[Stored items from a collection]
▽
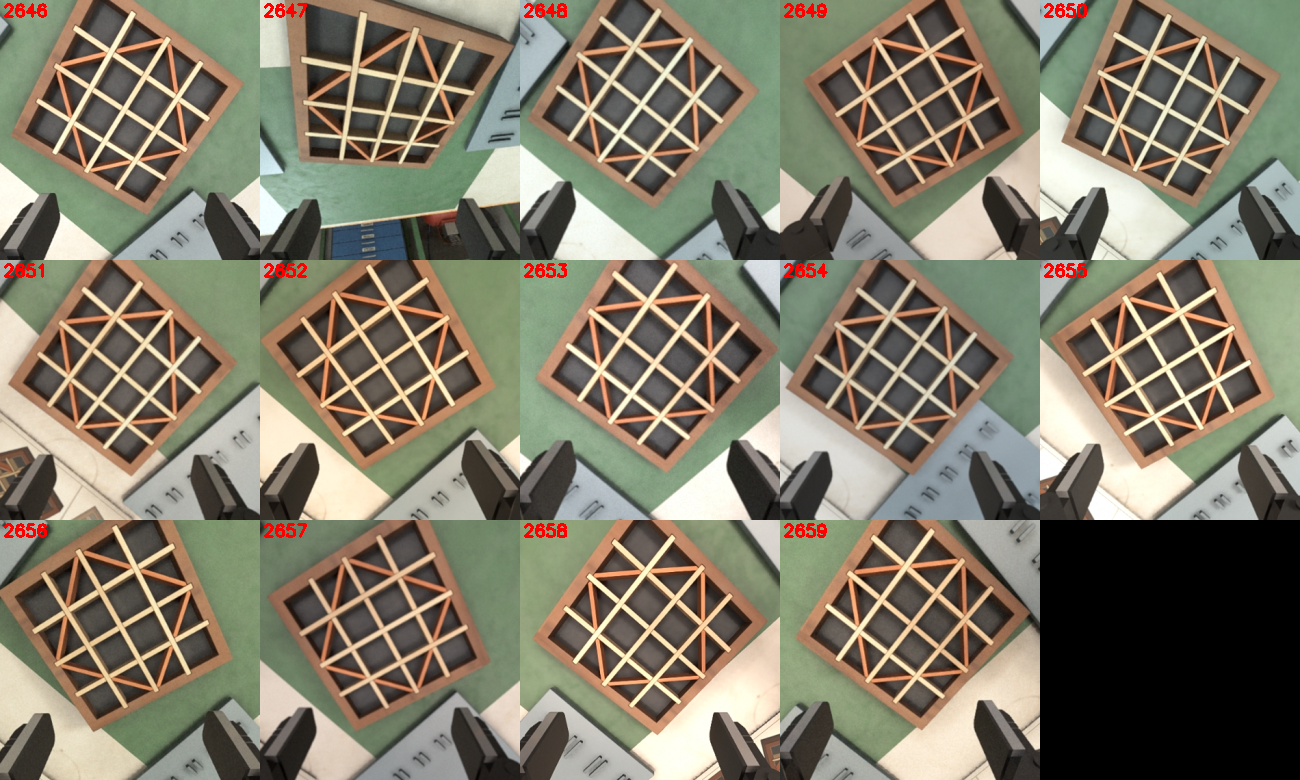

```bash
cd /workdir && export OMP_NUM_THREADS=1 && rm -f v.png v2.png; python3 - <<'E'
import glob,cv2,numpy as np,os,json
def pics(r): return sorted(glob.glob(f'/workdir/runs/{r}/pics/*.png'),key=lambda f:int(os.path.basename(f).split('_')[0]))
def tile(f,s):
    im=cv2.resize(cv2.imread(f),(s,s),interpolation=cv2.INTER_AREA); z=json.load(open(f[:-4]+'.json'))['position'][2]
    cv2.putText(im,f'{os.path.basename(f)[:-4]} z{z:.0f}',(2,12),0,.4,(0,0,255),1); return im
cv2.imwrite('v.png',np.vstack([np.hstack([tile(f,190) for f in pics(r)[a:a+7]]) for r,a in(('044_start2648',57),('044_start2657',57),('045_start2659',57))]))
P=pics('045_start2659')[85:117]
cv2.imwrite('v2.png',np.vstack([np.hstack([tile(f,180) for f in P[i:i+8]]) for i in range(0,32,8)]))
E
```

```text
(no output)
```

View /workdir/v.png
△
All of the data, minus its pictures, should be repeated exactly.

```bash
cd /workdir && export OMP_NUM_THREADS=1 && rm -f v.png v2.png; python3 - <<'E'
import glob,cv2,numpy as np,os,json
def pics(r): return sorted(glob.glob(f'/workdir/runs/{r}/pics/*.png'),key=lambda f:int(os.path.basename(f).split('_')[0]))
def tile(f,s):
    im=cv2.resize(cv2.imread(f),(s,s),interpolation=cv2.INTER_AREA); z=json.load(open(f[:-4]+'.json'))['position'][2]
    cv2.putText(im,f'{os.path.basename(f)[:-4]} z{z:.0f}',(2,12),0,.4,(0,0,255),1); return im
cv2.imwrite('v.png',np.vstack([np.hstack([tile(f,190) for f in pics(r)[a:a+7]]) for r,a in(('044_start2648',57),('044_start2657',57),('045_start2659',57))]))
P=pics('045_start2659')[85:117]
cv2.imwrite('v2.png',np.vstack([np.hstack([tile(f,180) for f in P[i:i+8]]) for i in range(0,32,8)]))
E
```

```text
(no output)
```

View /workdir/v.png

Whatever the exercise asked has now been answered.